The gene for hemochromatosis (called HFE) regulates how much iron is absorbed from the food we eat. Mutations in the gene cause hemochromatosis. When one copy of the mutated gene is inherited from one parent, the child is a carrier, but usually has no associated symptoms. When a child inherits two copies of a mutated gene (one from each parent), he or she is more likely to develop the condition.
The gene that causes genetic or hereditary hemochromatosis, called the HFE gene, was first identified on chromosome 6 in 1996. This gene helps regulate the amount of iron absorbed from food. When a mutation (change) occurs in the gene, there is a chance that a person can develop hemochromatosis.
Understanding the HFE Gene
The hemochromatosis gene provides instructions for producing a protein that is located mainly on the surface of intestinal cells, liver cells, and some cells in the immune system. During digestion, this protein helps certain cells regulate the absorption of iron into the small intestine by interacting with other proteins located on the cell surface.

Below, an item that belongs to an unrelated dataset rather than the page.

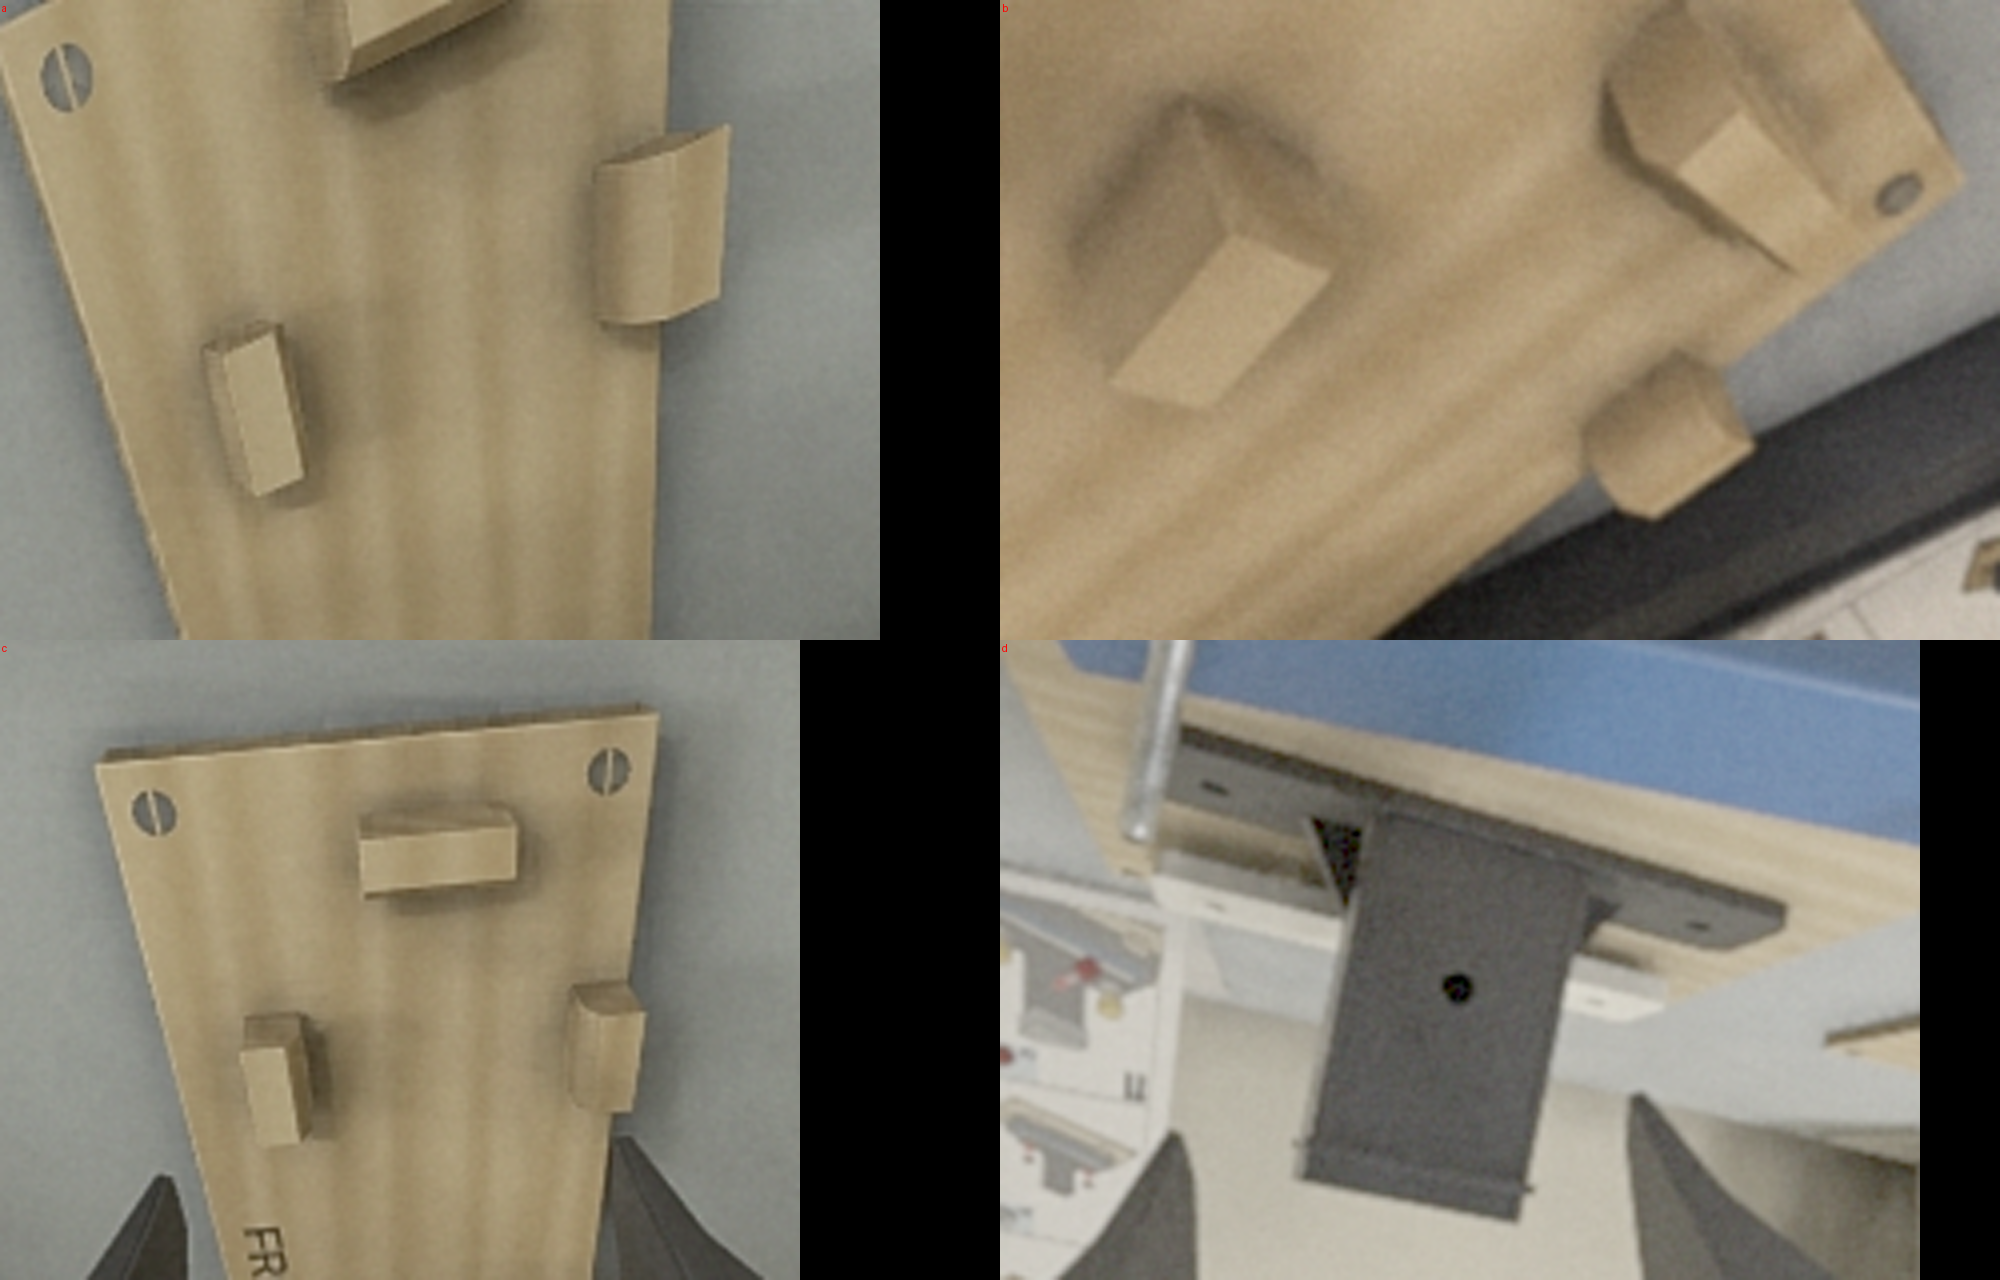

The body uses this mechanism to help monitor its supply of iron. When the proteins involved in iron sensing and absorption are functioning properly, the body absorbs only about 10 percent of the iron ingested in the diet.
Hemochromatosis research suggests that the HFE protein also helps control levels of another important iron-regulatory protein: hepcidin. Adequate levels of hepcidin are necessary to ensure that the body does not absorb and store too much iron in its tissues and organs.